Usually it doesn’t matter in which data is written to RAM, and allowing for re-ordering of writes can boost performance. When it does matter, a developer can insert a so-called memory barrier, this ensures all writes before the barrier are finished before the code continues.
However, since this is not necessary on x86 as all writes are ordered x86 code does not include these memory barrier instructions at the spots where write order actually matters. So when translating x86 code to ARM code, you have to assume write order always matters because you can’t tell the difference. This means inserting memory barriers after every write in the translated code. This absolutely kills performance.
Apple includes a special mode in their ARM chips, only used by Rosetta, that enables an x86-like strong memory model. This means Rosetta can translate x86 to ARM without inserting those performance-killing memory barriers. Unless Qualcomm added a similar mode (and AFAIK they did not) and Microsoft added support for it in their emulator, performance of translated x86 code is going to be nothing like that of Rosetta.
Signed, a disabled and unable to work guy who enjoys IT and programing
You don’t need to pay to develop an app, you only need to pay to put it in the store.
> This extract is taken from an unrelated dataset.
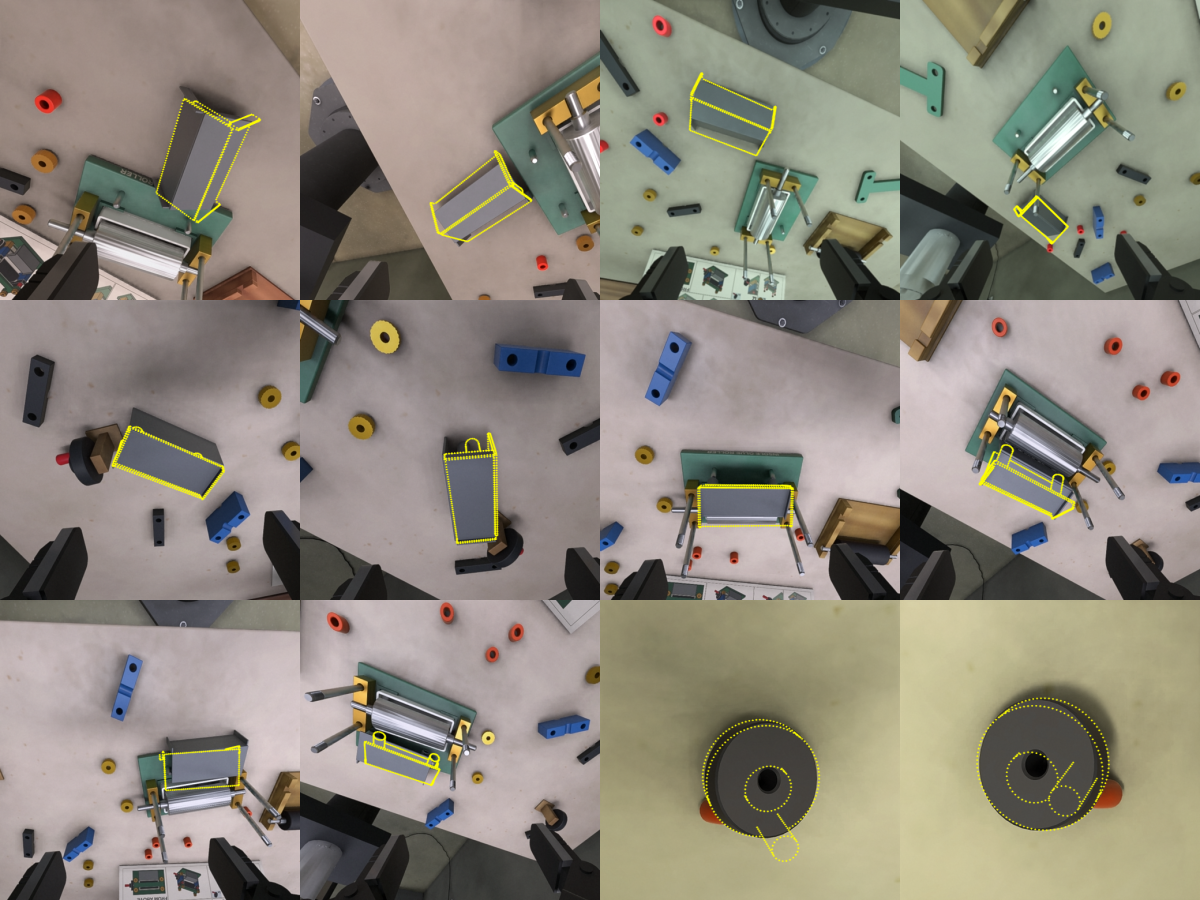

So develop your app. If it’s any good, pay the $100, sell it in the store and it’ll pay for itself. It may even make you a little profit. If it’s not good enough for that, why does it need to be in the store?
Say you you're maintaining a FOSS app on your own time. How interested would you be to pay Apple $100 annually for the privilege of giving their users free stuff?
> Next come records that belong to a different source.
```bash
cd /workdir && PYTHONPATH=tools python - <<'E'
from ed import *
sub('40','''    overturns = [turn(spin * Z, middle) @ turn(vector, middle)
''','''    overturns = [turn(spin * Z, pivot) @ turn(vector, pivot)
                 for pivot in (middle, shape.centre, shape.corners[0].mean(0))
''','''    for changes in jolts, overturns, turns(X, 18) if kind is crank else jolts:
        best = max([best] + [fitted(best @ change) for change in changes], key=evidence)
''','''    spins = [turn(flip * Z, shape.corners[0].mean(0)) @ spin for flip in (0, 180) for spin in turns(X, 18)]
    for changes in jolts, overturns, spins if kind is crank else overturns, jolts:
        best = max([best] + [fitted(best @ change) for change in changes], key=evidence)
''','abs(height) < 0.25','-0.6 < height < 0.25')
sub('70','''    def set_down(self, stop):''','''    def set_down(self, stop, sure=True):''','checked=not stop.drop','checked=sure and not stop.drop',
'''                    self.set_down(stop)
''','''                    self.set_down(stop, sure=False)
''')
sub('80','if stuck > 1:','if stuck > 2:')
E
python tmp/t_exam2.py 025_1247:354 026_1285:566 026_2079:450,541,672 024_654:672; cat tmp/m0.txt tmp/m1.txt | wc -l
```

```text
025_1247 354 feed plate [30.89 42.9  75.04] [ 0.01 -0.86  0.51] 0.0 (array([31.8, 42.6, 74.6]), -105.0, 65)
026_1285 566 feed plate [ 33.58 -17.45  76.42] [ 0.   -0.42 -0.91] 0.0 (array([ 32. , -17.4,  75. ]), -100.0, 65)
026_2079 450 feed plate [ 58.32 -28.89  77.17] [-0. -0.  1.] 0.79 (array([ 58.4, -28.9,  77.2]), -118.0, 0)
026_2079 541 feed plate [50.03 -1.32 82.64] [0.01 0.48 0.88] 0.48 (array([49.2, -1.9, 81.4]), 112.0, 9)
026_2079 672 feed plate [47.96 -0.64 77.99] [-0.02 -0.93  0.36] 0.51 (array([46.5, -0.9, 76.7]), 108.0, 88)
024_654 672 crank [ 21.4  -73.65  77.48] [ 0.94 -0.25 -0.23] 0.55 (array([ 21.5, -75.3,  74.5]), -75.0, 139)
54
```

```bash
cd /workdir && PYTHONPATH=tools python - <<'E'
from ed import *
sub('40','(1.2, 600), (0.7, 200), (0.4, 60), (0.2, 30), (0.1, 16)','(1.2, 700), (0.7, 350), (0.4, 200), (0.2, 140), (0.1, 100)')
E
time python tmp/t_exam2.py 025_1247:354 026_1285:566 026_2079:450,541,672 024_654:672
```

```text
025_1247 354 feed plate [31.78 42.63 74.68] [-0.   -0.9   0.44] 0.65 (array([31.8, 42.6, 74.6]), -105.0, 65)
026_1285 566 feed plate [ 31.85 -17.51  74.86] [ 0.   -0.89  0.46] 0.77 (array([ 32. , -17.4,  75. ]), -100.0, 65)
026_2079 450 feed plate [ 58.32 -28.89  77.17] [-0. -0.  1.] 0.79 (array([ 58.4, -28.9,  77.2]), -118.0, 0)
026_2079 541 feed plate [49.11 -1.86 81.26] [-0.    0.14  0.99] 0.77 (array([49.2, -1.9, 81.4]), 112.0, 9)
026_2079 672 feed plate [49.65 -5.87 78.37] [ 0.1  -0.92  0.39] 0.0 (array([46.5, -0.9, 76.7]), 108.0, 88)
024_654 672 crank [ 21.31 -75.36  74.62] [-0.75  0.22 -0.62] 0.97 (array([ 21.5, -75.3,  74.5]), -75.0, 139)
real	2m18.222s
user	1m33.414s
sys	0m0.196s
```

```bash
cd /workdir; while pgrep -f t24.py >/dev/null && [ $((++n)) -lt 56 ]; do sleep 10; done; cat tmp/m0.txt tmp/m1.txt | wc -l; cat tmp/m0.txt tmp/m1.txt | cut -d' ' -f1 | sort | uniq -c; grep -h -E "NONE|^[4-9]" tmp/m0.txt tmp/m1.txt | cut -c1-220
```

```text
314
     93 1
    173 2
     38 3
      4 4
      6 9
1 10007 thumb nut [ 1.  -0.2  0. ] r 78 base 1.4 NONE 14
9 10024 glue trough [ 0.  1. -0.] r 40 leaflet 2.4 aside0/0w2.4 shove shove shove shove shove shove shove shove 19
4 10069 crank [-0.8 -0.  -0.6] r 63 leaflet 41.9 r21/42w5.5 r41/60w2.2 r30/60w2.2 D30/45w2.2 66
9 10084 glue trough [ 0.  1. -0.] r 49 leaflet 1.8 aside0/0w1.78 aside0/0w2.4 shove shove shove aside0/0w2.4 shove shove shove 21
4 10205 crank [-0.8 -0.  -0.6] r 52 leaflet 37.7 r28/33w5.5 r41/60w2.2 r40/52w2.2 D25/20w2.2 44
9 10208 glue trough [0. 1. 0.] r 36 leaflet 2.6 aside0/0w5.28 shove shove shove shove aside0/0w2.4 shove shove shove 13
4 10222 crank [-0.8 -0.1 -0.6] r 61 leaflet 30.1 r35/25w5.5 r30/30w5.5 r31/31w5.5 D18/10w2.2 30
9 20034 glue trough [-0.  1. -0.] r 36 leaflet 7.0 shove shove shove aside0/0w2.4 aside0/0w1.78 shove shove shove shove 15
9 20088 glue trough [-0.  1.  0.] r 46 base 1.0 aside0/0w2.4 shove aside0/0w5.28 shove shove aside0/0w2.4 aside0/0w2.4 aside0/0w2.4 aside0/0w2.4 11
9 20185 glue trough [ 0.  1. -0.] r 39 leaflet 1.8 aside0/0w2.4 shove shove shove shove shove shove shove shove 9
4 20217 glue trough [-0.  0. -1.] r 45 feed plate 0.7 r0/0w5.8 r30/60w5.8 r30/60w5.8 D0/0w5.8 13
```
Depends on the reason you’re maintaining that app to begin with. If it’s a hobby, then $100/year is a pretty cheap hobby.
Good for you you have so much disposable income. Many hobby devs such as myself aren’t so lucky
Go talk to some random people and ask them how much they spend on their hobbies, I bet you won't find many people who have a hobby that costs less than $100/year. It's a damn cheap hobby.
which is one reason why I don’t make Apple apps.
That's probably a good thing. I don't think we need more apps made by amateurs in the app store.
I said small, synonyms hobby, FOSS. It is an obstacle to be forced to pay money to Apple for the 'privelidge' of being able to install it on their devices.
How is the $100 a obstacle to any legitimate developer? The only one it hurts is those who would otherwise flood the app store with crap submitted from throw away developer accounts.
You assume incorrectly.
The way it works on macOS is that you select the ‘looks like’ resolution to determine the size. For example if you have a 4k monitor you can set a ‘looks like’ resolution of 2560x1440. Internally it always renders at 2x, so in this case it will render to 5120x2880. That image is then scaled down to the actual display resolution, e.g. 3480x2160. It’s basically supersampling.